A well-educated member of the Mexican elite, Jorge Castañeda was born in Mexico City in 1953. His father was Jorge Castañeda y Álvarez de la Rosa, who served as Secretary of Foreign Affairs (1979 – 1982) during the administration of President José López Portillo. Castañeda the younger received the French Baccalaureate from the Lycée Franco-Mexicain in Mexico City. Then after receiving his B.A. from Princeton University and a Ph.D. in Economic History from the University of Paris (Panthéon-La Sorbonne) he worked as a professor at several universities. He served as Foreign Minister under President Vicente Fox but left in 2003 after disagreements with other cabinet members. He has published more than a dozen books and written for newspapers such as Reforma   (Mexico),  El País (Spain), and Los Angeles Times  (U.S.A.), as well as for several magazines including  Newsweek. Today he teaches at New York University.

In his latest work, Mañana Forever?, Castañeda wonders how Mexico will solve some of its longstanding financial and social problems. He largely directs his criticism at Mexicans themselves and decries what he sees as certain “old” cultural and collective psychological patterns which he believes keeps the country from “achieving the full modernity it deserves.”

What, exactly, does he mean by “full modernity?”  According to Castañeda, this refers to three things: 1) economic development; 2) enriched democratization; and 3) a robust, free-thinking, middle-class collectivity.

Given these three different, yet related, concentrations, Castañeda’s commentary is perhaps most provocative when dealing with presumed cultural and social psychological concerns.
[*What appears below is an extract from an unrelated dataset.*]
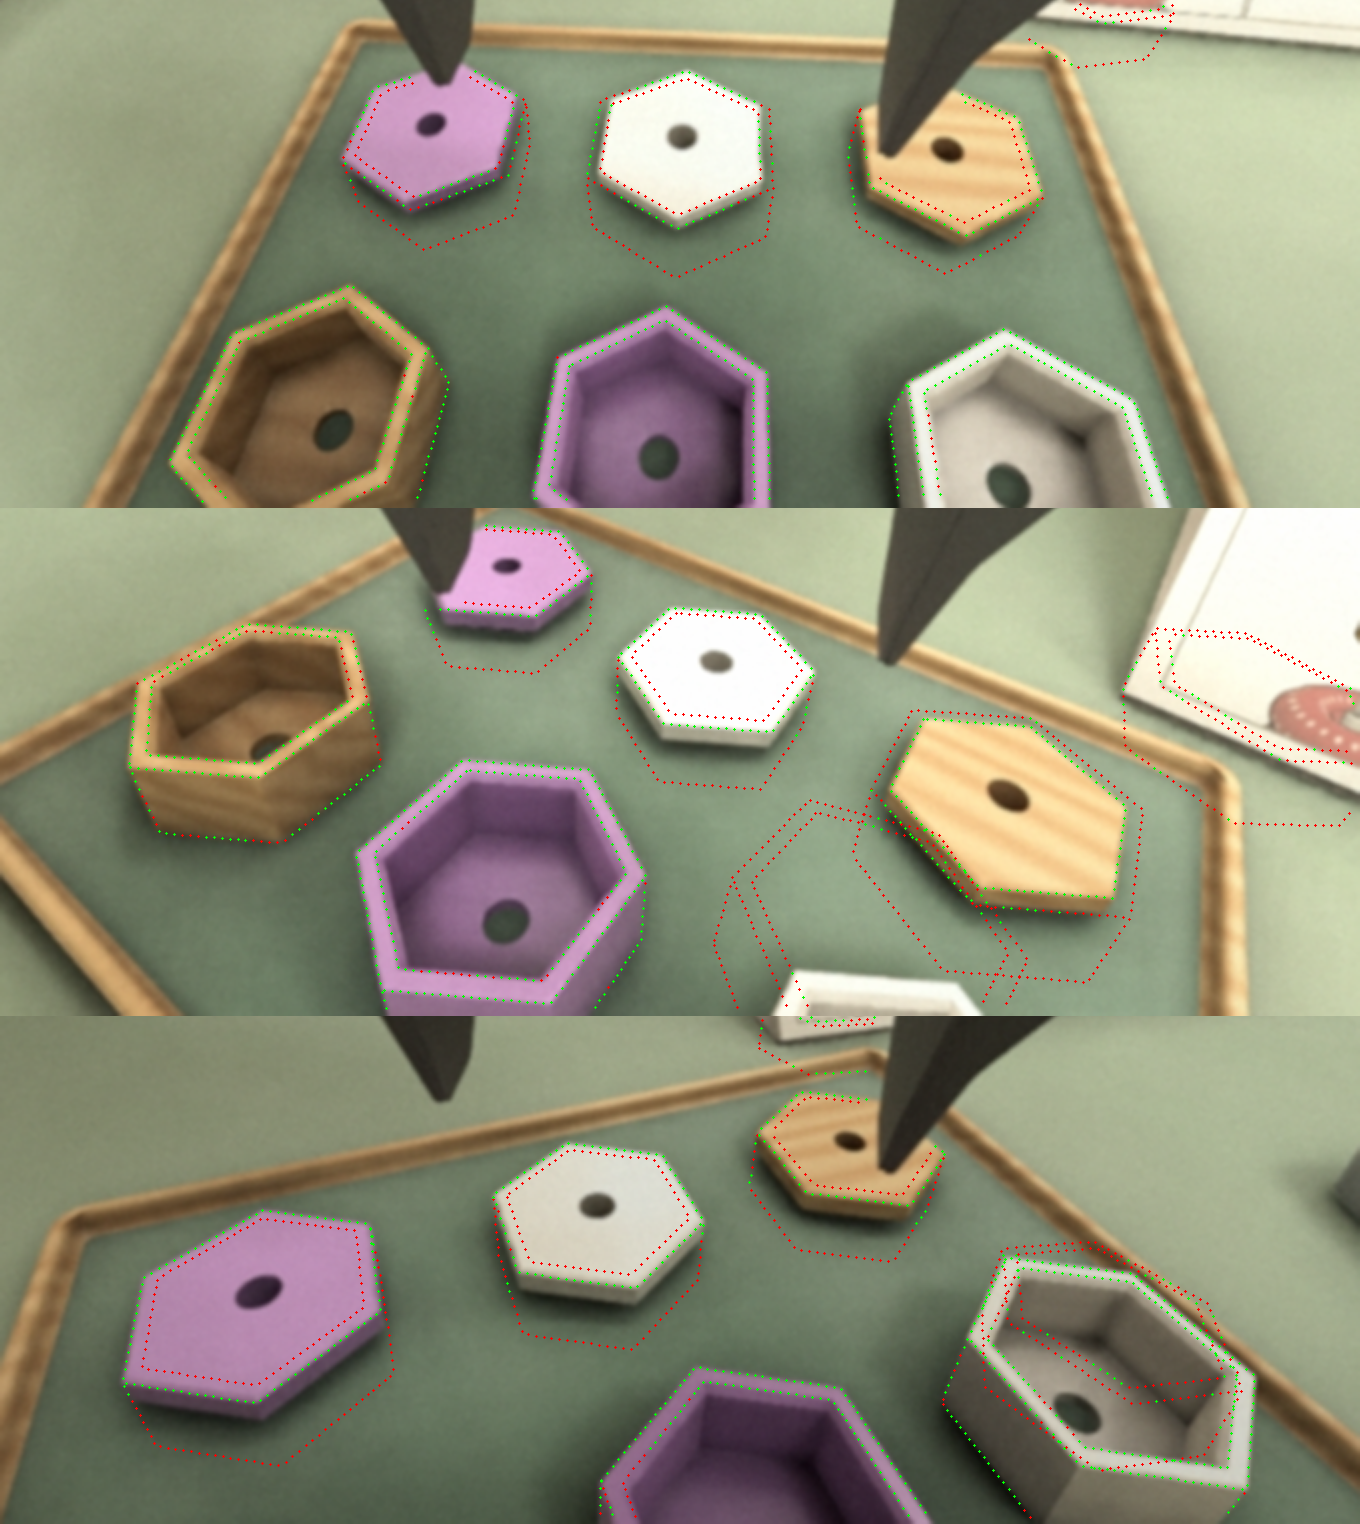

After a series of disclaimers warning readers that he seeks not to “essentialize” (read: stereotype) all Mexicans, he then nevertheless seems to invoke the spirit of Mexican writer Octavio Paz and his controversial 1950 book, Labyrinth of Solitude, in chiding Mexicans (read: the lower classes) for what he sees as an array of self-defeating behavior. Castañeda goes deep when he accuses Mexicans of being obsessive in their fascination with history, their assumed victim status, and perennial fear of the foreign. For him, these attitudes fly in the face of contemporary reality where open markets, bustling tourist trade, and income from remittances allegedly do much to lift up Mexico. Problems start because “Mexicans,” as he argues, are persistent individualists who reject “any kind of collective action.” Mexicans, according to Castañeda, are highly conflict avoidant. They balk at doing the required work of functioning democratic societies (debate, negotiation, respect for the law). Thus, the age-old sayings,  Se obdesco pero no se cumplo (I obey but do not comply) and El que no transa, no avanza  (He who doesn’t trick or cheat gets nowhere), as we are reminded by Castañeda, seem to make sense.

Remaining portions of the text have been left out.